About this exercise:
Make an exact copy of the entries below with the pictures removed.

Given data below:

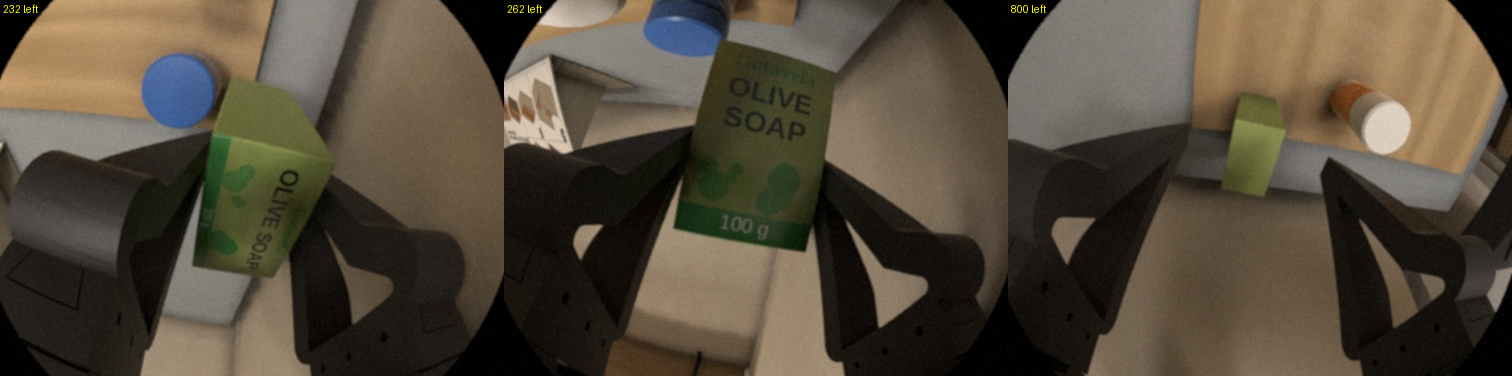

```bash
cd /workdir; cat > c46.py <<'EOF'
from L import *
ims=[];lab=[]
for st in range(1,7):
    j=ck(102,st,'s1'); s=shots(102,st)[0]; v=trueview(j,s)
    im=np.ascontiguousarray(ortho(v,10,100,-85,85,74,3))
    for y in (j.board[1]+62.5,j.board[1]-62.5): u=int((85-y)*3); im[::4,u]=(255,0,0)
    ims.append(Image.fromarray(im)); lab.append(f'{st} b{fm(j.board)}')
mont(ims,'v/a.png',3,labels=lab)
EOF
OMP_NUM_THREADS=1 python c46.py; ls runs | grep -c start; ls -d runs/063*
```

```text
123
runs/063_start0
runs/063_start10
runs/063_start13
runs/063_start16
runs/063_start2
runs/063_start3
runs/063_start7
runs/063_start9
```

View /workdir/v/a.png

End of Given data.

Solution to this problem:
```bash
cd /workdir; cat > c46.py <<'EOF'
from L import *
ims=[];lab=[]
for st in range(1,7):
    j=ck(102,st,'s1'); s=shots(102,st)[0]; v=trueview(j,s)
    im=np.ascontiguousarray(ortho(v,10,100,-85,85,74,3))
    for y in (j.board[1]+62.5,j.board[1]-62.5): u=int((85-y)*3); im[::4,u]=(255,0,0)
    ims.append(Image.fromarray(im)); lab.append(f'{st} b{fm(j.board)}')
mont(ims,'v/a.png',3,labels=lab)
EOF
OMP_NUM_THREADS=1 python c46.py; ls runs | grep -c start; ls -d runs/063*
```

```text
123
runs/063_start0
runs/063_start10
runs/063_start13
runs/063_start16
runs/063_start2
runs/063_start3
runs/063_start7
runs/063_start9
```

View /workdir/v/a.png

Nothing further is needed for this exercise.